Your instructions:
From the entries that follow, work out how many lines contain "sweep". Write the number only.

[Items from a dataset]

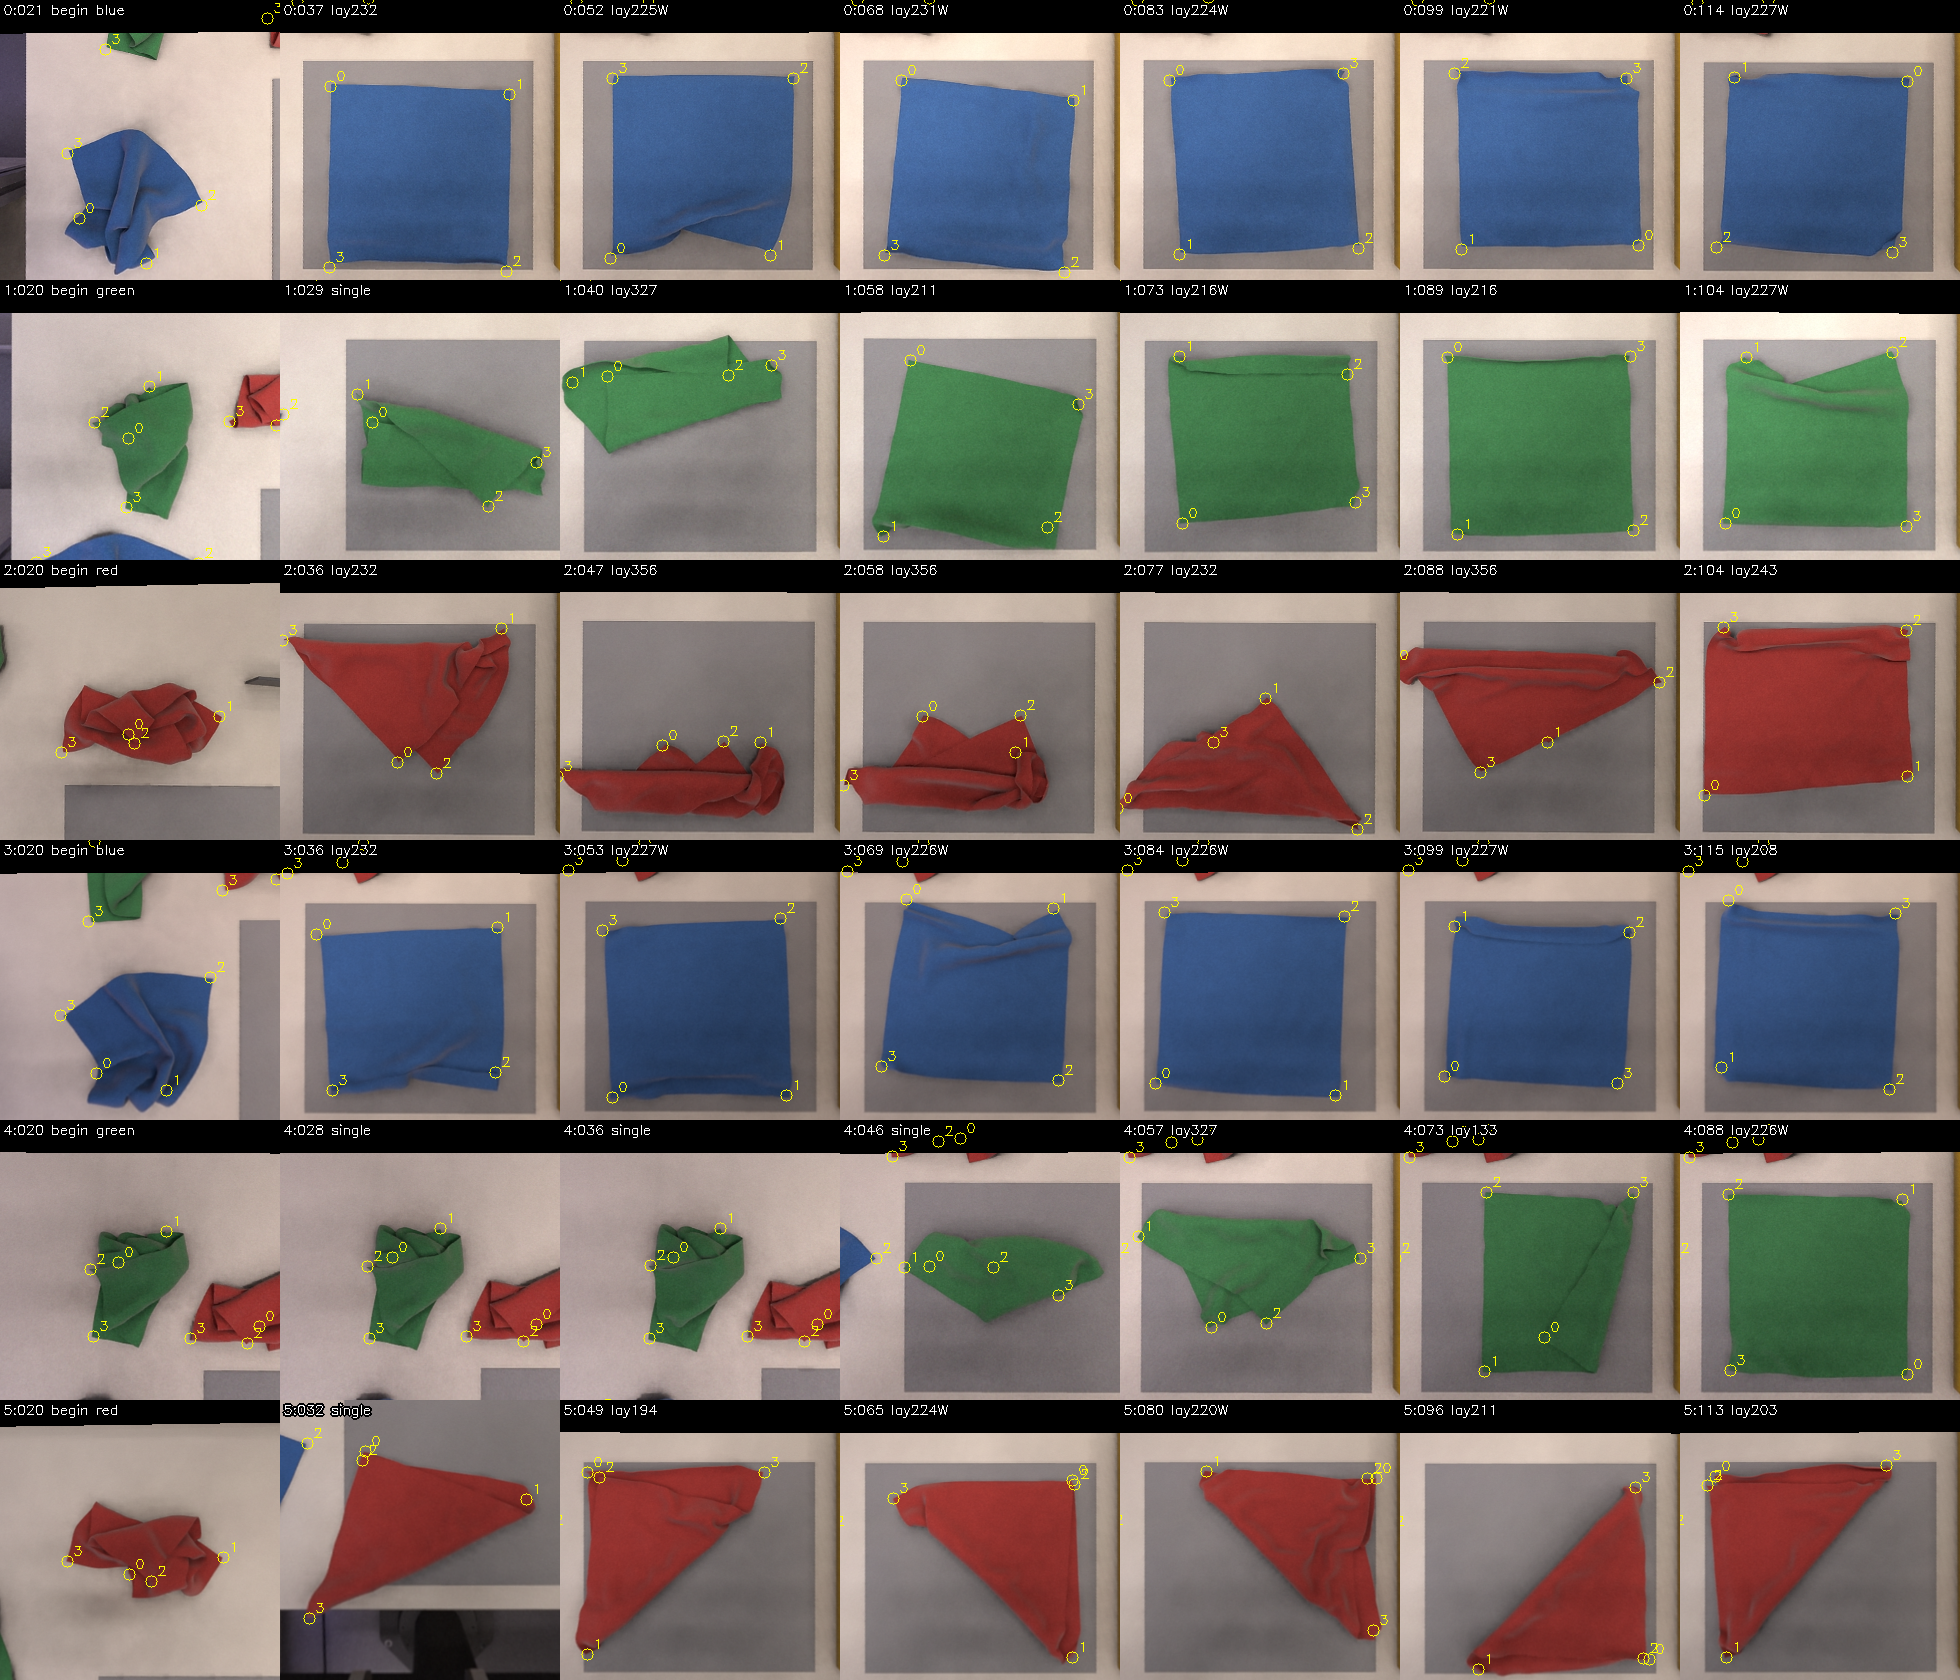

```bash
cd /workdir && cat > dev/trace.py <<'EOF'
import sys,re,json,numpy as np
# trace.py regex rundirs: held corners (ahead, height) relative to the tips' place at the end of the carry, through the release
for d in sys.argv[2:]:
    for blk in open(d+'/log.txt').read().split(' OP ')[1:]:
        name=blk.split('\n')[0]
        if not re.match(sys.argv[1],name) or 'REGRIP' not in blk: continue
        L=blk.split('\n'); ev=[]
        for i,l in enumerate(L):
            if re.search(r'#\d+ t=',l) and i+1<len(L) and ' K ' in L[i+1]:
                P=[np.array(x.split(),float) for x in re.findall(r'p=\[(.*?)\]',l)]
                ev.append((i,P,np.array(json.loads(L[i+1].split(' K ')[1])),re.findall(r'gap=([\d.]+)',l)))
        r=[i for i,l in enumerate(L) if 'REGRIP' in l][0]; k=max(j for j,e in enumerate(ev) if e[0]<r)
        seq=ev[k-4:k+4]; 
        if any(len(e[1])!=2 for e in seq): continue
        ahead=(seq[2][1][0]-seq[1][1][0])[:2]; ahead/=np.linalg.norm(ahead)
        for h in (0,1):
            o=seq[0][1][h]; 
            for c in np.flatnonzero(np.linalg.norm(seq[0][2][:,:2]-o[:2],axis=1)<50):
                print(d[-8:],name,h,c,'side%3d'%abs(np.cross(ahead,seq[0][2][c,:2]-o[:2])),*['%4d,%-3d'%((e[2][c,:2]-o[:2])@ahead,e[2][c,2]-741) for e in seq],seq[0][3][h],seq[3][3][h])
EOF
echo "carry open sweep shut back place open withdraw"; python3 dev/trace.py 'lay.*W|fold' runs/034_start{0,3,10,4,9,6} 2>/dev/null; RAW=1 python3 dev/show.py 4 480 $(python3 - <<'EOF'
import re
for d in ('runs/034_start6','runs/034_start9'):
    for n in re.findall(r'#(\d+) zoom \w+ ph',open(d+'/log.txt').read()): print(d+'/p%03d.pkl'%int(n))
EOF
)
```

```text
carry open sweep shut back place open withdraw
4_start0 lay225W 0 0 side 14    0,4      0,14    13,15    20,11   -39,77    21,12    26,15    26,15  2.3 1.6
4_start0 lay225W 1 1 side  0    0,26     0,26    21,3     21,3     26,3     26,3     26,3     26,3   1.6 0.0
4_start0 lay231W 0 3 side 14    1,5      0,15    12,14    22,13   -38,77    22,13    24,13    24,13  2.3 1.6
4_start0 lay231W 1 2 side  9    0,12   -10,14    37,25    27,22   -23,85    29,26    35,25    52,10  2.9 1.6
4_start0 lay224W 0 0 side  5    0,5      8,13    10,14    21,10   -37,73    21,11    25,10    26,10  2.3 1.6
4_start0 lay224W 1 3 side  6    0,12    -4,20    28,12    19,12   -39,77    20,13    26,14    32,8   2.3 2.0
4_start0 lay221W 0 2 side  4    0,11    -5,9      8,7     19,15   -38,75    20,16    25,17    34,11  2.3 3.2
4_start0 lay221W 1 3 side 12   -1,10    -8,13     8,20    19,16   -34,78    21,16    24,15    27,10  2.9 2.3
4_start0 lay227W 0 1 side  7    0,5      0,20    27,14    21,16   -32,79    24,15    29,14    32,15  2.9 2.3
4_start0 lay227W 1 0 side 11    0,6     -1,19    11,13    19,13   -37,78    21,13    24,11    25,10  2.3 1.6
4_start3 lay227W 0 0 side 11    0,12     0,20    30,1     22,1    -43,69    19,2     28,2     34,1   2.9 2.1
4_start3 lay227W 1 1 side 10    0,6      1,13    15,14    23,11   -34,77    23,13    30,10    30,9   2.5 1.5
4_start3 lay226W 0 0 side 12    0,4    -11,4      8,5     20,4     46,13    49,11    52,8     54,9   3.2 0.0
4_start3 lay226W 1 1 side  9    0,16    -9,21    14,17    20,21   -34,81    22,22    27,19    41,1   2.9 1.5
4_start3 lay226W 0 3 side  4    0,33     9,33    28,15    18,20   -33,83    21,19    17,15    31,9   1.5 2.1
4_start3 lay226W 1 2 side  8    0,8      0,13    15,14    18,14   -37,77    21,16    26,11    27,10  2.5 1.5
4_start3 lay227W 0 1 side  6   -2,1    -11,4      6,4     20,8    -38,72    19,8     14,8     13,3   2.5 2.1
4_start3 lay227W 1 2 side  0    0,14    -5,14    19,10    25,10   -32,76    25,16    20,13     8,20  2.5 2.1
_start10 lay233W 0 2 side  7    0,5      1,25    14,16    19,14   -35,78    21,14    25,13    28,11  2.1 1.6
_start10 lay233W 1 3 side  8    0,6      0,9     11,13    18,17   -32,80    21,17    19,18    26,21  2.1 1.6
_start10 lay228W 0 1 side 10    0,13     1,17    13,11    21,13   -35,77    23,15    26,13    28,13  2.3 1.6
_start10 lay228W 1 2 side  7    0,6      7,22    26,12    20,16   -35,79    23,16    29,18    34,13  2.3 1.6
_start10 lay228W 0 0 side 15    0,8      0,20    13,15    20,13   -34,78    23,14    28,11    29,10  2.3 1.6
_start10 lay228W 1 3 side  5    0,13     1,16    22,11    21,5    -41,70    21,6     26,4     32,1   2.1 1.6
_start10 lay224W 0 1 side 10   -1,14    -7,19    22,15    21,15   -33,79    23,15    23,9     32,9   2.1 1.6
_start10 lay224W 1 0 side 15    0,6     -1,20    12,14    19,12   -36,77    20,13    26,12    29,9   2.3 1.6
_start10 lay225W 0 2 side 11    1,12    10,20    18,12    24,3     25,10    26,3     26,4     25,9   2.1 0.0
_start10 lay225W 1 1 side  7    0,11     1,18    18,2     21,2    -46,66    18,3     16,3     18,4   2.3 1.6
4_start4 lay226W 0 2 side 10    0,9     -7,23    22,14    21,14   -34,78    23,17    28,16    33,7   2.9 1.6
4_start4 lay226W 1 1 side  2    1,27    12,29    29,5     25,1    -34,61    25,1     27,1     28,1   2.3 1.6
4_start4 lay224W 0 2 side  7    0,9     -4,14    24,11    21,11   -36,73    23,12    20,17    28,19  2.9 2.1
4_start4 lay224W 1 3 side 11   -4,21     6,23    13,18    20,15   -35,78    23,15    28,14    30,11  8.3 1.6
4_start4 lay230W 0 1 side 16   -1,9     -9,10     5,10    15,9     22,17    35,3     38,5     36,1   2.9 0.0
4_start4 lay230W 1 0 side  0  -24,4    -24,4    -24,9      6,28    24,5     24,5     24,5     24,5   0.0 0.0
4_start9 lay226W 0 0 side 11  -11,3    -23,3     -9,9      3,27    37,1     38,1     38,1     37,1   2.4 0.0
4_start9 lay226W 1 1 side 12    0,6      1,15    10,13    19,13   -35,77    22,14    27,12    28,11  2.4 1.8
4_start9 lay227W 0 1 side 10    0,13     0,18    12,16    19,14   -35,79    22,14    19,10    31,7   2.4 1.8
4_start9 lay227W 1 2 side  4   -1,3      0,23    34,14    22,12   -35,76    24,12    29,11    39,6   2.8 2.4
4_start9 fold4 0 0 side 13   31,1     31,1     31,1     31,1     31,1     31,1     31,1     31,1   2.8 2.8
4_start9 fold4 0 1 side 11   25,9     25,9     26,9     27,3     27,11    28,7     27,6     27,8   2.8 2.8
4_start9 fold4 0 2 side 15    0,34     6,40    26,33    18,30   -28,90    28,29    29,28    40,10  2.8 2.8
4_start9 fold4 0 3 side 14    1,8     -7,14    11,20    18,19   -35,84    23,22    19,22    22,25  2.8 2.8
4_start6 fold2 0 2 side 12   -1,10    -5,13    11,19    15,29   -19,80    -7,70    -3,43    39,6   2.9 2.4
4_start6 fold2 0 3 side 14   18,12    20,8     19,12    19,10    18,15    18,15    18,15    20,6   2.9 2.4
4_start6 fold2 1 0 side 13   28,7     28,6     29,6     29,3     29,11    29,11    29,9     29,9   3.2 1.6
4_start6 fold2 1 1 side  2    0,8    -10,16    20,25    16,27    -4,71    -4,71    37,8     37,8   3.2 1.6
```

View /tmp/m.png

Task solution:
2